F3 Pursuant to the terms of the Merger Agreement, at the effective time of the Merger (the "Effective Time"), each outstanding share of Issuer common stock was cancelled and automatically converted into the right to receive $47.00 in cash, without interest and subject to any required tax withholding (the "Merger Consideration").
F4 Pursuant to the terms of the Merger Agreement, at the Effective Time, each outstanding RSU, whether vested or unvested, was cancelled and automatically converted into the right to receive an amount in cash, without interest and subject to any required tax withholding, equal to the product (rounded down to the nearest whole cent) of (i) the Merger Consideration payable with respect to such RSU multiplied by (ii) the total number of shares of Issuer common stock subject to such RSU immediately prior to the Effective Time (each a "Parent Cash-Based RSU Award"). Each Parent Cash-Based RSU Award will generally vest in accordance with the vesting terms that applied to the corresponding portion of such RSU immediately prior to the Effective Time; provided, that on the nine-month anniversary of the closing date of the Merger, 50% of each then-unvested tranche of each Parent Cash-Based RSU Award will vest, subject to the applicable holder's continued employment with Parent through such date.

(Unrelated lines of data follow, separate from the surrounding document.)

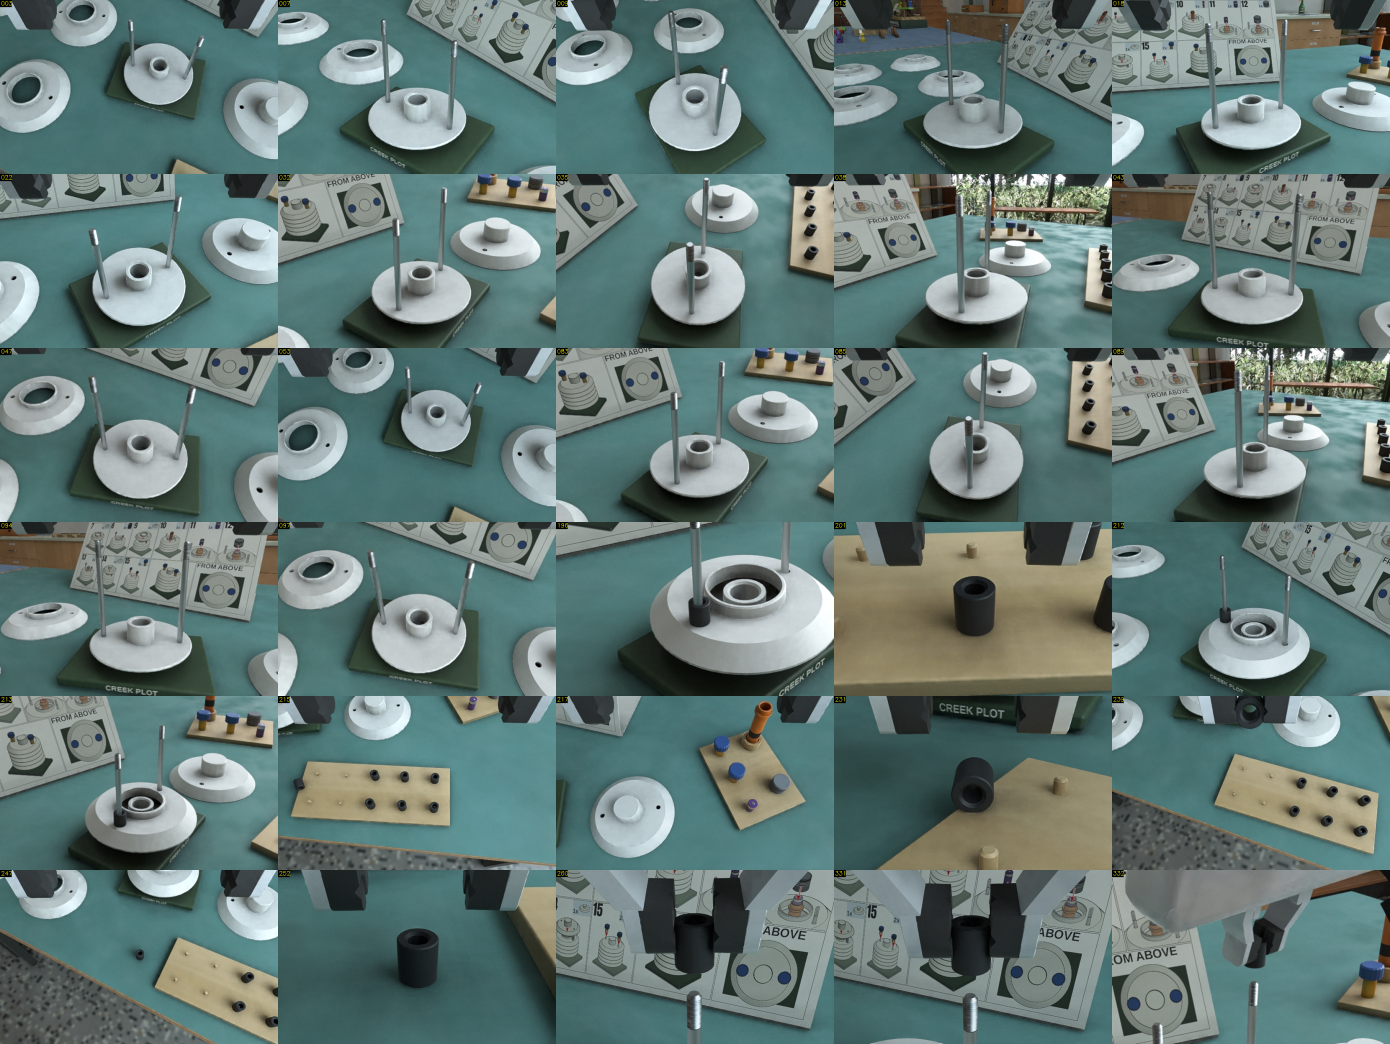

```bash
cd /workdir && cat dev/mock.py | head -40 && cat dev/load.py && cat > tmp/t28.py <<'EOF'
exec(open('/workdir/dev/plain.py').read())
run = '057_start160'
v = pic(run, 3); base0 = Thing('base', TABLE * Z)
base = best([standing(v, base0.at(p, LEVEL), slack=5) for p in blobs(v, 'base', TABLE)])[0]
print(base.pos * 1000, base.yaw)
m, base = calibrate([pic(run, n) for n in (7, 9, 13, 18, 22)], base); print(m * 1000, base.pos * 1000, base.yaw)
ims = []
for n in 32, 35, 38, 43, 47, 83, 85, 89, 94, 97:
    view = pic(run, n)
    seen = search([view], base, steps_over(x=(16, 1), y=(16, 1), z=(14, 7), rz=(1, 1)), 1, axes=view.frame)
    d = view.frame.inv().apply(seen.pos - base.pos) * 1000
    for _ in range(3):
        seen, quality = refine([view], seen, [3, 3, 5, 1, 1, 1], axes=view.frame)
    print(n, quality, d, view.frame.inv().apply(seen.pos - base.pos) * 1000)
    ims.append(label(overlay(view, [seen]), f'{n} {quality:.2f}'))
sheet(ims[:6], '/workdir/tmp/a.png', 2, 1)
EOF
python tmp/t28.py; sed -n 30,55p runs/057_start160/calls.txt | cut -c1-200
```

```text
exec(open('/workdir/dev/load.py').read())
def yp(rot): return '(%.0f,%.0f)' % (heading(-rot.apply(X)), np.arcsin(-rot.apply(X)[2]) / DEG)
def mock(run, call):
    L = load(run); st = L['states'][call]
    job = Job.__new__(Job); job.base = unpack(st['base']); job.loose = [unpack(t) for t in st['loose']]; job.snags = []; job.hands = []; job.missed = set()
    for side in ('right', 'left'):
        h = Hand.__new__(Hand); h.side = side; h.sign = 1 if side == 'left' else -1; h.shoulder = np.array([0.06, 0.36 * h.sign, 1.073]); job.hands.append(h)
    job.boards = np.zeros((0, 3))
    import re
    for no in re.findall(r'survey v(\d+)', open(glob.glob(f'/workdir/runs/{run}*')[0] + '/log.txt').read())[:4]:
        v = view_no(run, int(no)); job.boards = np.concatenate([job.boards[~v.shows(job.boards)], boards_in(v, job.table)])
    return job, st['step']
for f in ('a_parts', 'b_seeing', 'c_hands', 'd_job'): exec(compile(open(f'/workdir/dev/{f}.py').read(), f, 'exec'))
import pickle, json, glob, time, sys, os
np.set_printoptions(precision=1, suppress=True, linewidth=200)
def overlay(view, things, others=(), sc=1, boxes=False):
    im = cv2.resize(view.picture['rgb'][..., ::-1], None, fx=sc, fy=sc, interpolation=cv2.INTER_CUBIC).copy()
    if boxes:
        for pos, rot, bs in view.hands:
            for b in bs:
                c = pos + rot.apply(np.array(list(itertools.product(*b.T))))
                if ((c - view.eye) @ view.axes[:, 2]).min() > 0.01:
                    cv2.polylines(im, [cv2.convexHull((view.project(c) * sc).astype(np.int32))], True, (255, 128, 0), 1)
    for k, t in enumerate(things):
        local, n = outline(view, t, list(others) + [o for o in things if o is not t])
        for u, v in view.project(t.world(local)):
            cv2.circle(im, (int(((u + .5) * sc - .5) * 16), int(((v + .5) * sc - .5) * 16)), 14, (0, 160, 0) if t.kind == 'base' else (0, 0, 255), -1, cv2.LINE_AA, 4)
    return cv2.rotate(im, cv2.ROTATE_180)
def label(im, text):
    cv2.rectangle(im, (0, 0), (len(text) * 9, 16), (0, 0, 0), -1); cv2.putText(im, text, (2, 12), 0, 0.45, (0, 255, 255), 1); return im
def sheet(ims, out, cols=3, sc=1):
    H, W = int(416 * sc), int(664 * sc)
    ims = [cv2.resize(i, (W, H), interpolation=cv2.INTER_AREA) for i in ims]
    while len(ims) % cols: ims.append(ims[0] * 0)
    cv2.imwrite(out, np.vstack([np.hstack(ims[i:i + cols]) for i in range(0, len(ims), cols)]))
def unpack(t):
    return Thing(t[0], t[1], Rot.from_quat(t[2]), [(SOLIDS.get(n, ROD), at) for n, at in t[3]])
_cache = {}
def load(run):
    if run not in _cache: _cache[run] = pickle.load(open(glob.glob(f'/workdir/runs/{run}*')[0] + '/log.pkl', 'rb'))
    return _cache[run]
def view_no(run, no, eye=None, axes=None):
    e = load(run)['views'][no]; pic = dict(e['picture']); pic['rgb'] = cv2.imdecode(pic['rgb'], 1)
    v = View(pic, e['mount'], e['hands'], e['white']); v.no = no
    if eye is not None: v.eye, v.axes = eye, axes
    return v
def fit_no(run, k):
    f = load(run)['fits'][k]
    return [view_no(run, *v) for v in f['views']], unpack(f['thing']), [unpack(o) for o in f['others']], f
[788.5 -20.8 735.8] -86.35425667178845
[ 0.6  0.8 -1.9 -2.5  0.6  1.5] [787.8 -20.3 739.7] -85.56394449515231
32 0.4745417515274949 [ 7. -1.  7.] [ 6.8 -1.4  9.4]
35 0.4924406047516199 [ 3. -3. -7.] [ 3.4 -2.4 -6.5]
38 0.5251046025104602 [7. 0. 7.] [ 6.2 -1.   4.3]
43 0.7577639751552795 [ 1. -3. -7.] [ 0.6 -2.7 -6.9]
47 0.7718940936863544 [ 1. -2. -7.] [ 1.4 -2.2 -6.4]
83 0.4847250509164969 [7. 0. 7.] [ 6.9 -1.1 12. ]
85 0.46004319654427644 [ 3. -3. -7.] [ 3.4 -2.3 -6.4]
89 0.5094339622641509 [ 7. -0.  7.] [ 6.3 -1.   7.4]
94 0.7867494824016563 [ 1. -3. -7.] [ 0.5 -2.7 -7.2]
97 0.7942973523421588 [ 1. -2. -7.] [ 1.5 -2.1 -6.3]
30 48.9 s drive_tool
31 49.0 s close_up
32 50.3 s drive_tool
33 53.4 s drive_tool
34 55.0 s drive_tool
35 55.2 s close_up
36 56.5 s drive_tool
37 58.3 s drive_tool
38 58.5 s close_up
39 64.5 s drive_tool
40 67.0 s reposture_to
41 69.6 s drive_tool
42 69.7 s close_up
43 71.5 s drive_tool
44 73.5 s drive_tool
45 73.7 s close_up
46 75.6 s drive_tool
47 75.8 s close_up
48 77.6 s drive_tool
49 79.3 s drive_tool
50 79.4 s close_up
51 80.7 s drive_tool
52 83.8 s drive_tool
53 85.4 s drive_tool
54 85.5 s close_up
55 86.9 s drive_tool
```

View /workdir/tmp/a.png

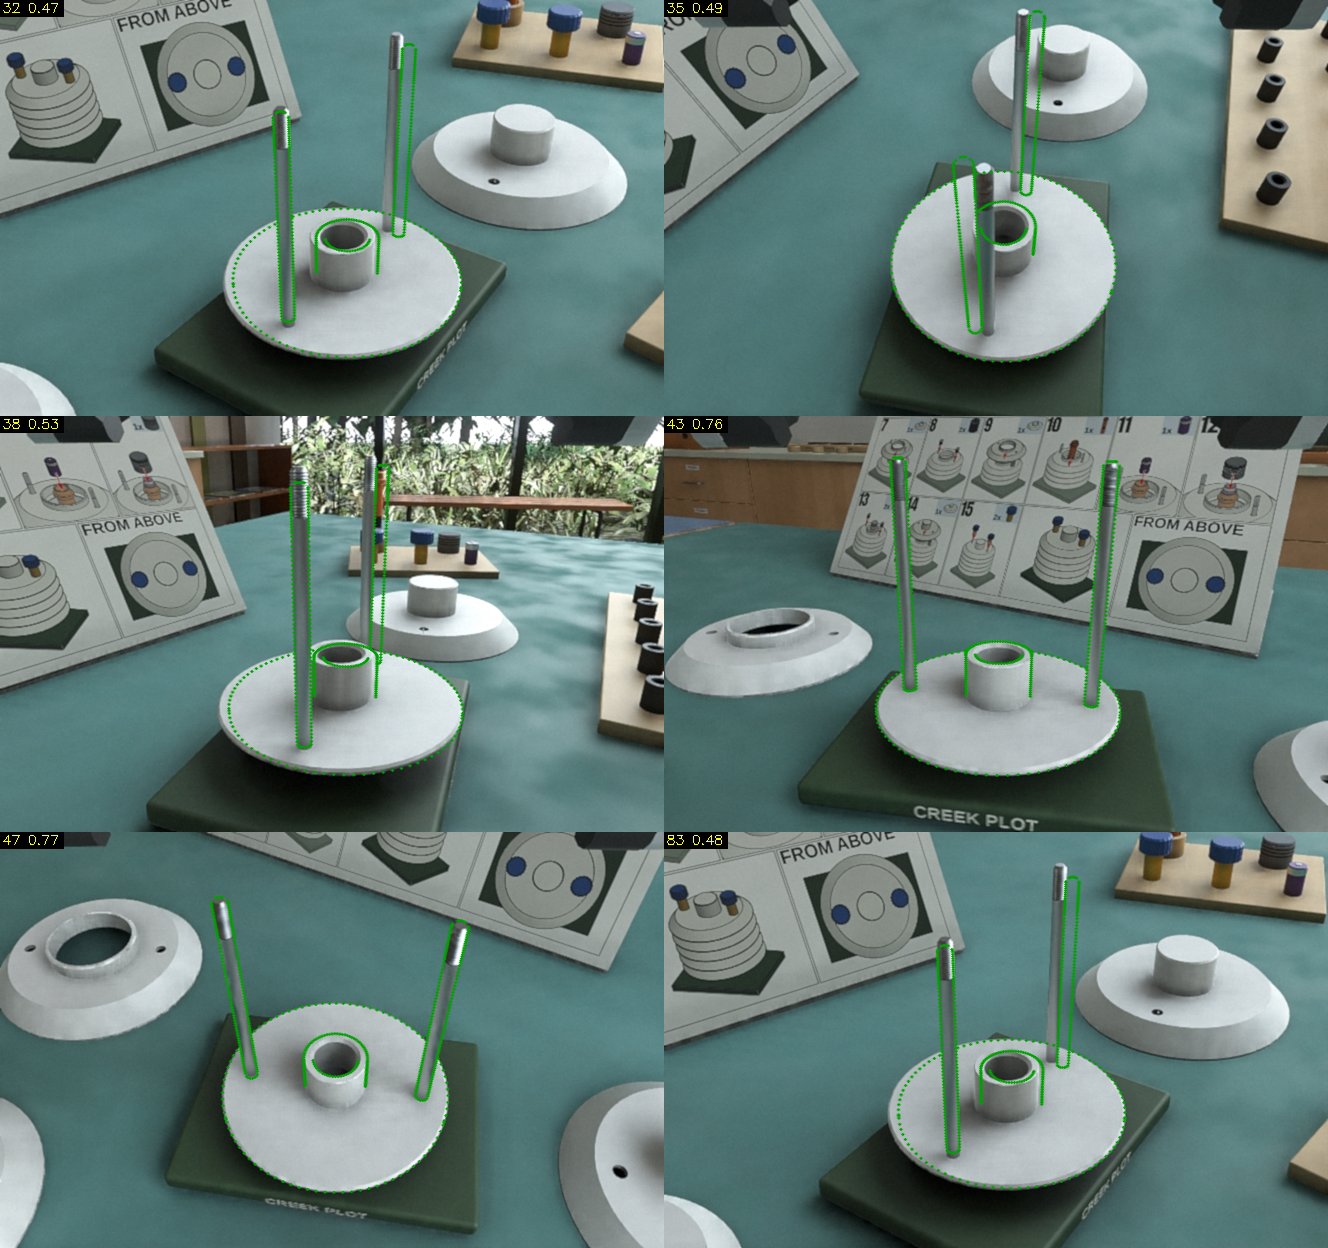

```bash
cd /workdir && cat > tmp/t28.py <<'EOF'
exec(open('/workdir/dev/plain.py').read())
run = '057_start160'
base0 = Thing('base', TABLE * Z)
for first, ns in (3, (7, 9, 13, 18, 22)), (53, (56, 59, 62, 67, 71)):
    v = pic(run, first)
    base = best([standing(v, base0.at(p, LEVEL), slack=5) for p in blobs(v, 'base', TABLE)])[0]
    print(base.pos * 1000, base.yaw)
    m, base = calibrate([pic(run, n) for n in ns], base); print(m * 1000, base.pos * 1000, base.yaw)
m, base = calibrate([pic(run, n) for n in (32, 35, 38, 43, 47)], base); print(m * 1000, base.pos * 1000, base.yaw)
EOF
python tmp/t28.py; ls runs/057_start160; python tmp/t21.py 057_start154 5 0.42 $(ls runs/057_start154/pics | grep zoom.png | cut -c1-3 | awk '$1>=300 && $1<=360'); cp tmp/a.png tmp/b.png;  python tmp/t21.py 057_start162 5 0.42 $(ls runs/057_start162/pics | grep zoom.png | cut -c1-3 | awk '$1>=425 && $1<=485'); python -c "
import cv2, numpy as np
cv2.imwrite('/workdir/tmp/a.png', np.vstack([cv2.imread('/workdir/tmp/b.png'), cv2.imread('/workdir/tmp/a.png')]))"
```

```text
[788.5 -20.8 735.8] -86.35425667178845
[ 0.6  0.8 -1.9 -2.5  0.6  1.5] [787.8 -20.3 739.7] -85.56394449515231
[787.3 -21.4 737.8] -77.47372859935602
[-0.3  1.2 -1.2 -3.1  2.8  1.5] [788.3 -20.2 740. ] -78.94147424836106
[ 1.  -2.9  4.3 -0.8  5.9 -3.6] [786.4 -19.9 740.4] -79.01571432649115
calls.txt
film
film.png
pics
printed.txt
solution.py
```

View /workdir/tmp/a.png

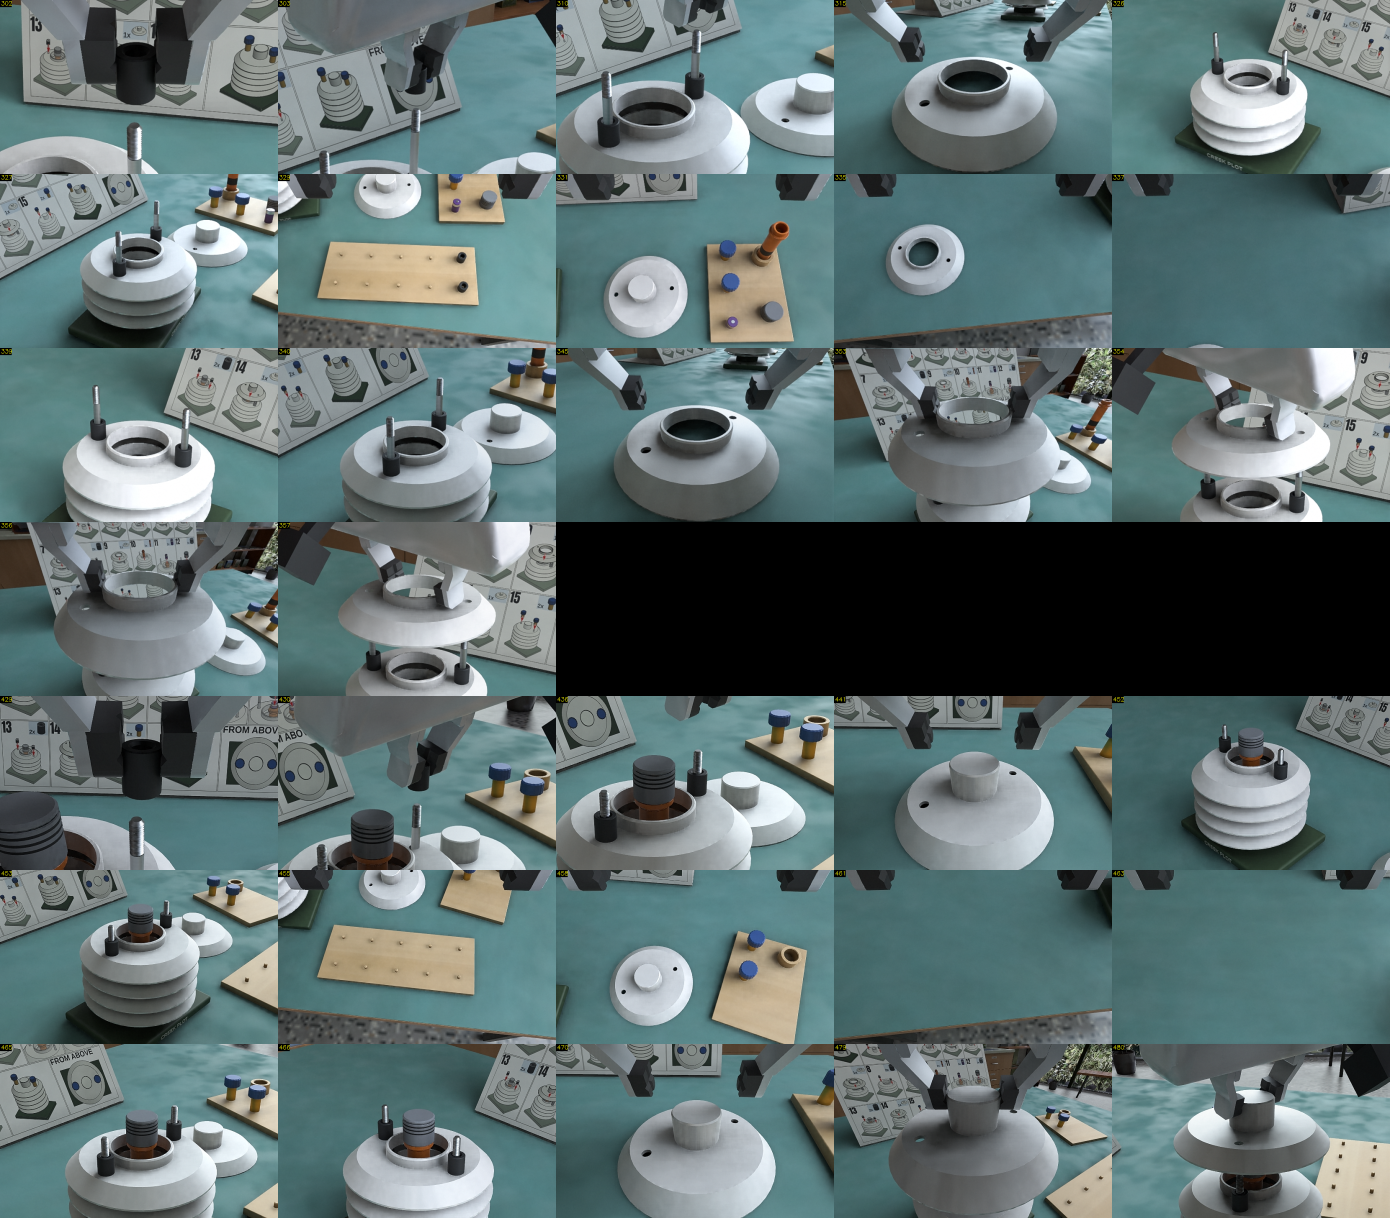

F5 Pursuant to the terms of the Merger Agreement, at the Effective Time, each vested outstanding option to purchase shares of Issuer common stock immediately prior to the Effective Time, was cancelled and automatically converted into the right to receive an amount in cash, without interest and subject to any required tax withholding, equal to the product (rounded down to the nearest whole cent) of (i) the total number of shares of Issuer common stock subject to such option immediately prior to the Effective Time and (ii) the excess, if any, of the Merger Consideration over the per share exercise price of the shares subject to such option award immediately prior to the Effective Time. Each unvested option outstanding was cancelled and automatically converted into the right to receive an amount in cash, without interest and subject to any required tax withholding, equal to the product (rounded down to the nearest whole cent) of (i) the total number of shares of (Continued in footnote 6)
F6 (Continued from footnote 5) Issuer common stock subject to such option immediately prior to the Effective Time and (ii) the excess, if any, of the Merger Consideration over the per share exercise price of the shares subject to such option award immediately prior to the Effective Time (each a "Parent Cash-Based Option Award"). Each Parent Cash-Based Option Award will generally vest in accordance with the vesting terms that applied to the corresponding portion of such option award immediately prior to the Effective Time; provided, that on the nine-month anniversary of the closing date of the Merger, 50% of each then-unvested tranche of each Parent Cash-Based Option Award will vest, subject to the applicable holder's continued employment with Parent through such date. Any outstanding option, whether vested or unvested, to purchase shares of Issuer common stock with an exercise price per share greater than $47.00 was cancelled at the Effective Time for no consideration or payment.